Digressing from this very specific tangent on motherhood and female friendships, what do you miss about Finland?


“I think the things you miss are really small. You miss the birds in Australia. I miss sauna and wood, that smell of fire. Certain foods.”

“Or like...specific ways of interacting with people. Like just sitting on a chair not saying anything, and then being half rude when asking for a plate, only it isn’t rude it’s just how we are.”


“Like I’ve had Australian or New Zealander friends say I can be ‘pretty fucking mean.’ And I’m like ‘yeah?’ I think it’s definitely a difference between Finnish and English, or other Scandinavian languages.


“Like in English I would say “Oh is it okay if I sit here?” but what I want to say is “I’m just gonna sit here.” And among Finnish people, what that means is “I’m gonna sit here and if there’s something you want to say about it, just say it.”


And this is one of those moments I wish I was sharing the unfoldment podcast instead, because we both find this hilarious and I can relate all too well, being with a Norwegian. It takes some getting used to, from the blabbering-on of English, to the directness of Scandinavian languages, or Dutch for that matter. But there's something wonderful about it, the more you learn the eccentricities of different cultures.



Sweet nostalgia


So one more thing...these things you miss. They are obviously things you can live without, but do you feel like it’s somewhat negative to live somewhere else and still have those feelings of missing people or your culture? Or is it just natural? ‘Cos every so often I get this feeling of nostalgia or sadness and I wonder, am I doing this wrong?


“I think it's sort of beautiful to miss certain things and recognise them.”

“Cos I think when you are home, you don’t recognise them. Like when I was in Finland in summer, the first evening back I ate specific candy and this boring bread that I was dying to eat. But after three weeks I was like, eh, you know...I’m ok I’ll just buy one packet of bread to bring back to Portugal. You take these things for granted.”

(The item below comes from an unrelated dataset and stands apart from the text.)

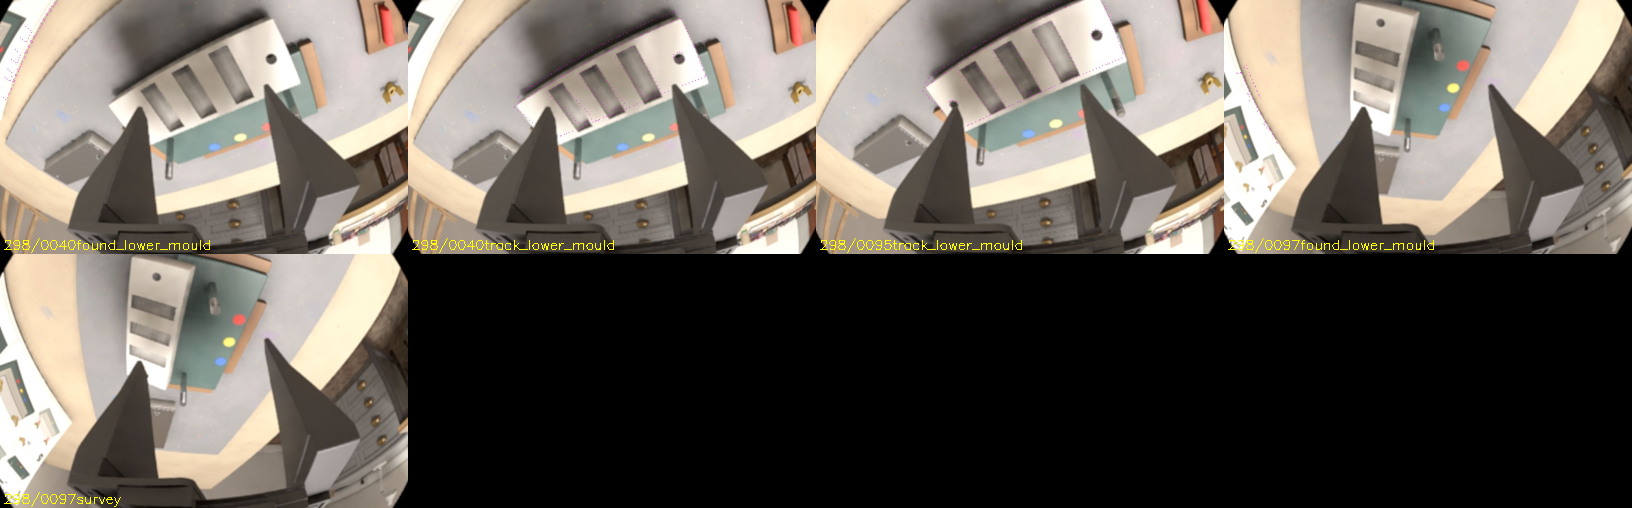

“And that is sad in a way. But then in a way you sort of have to. If every time you eat a piece of rye you’re like ‘whoaaaa this is amazing!’ it might be a bit much.”


That’s such a great and poetic way of looking at it. Making a home somewhere other than your root home, is one way we can come to appreciate things we otherwise don’t, or see them in a new way.

“Yeah I think that is beautiful. There are definitely sad moments, but it is actually something that I find helps people grow. To experience that sort of gratitude and belonging.”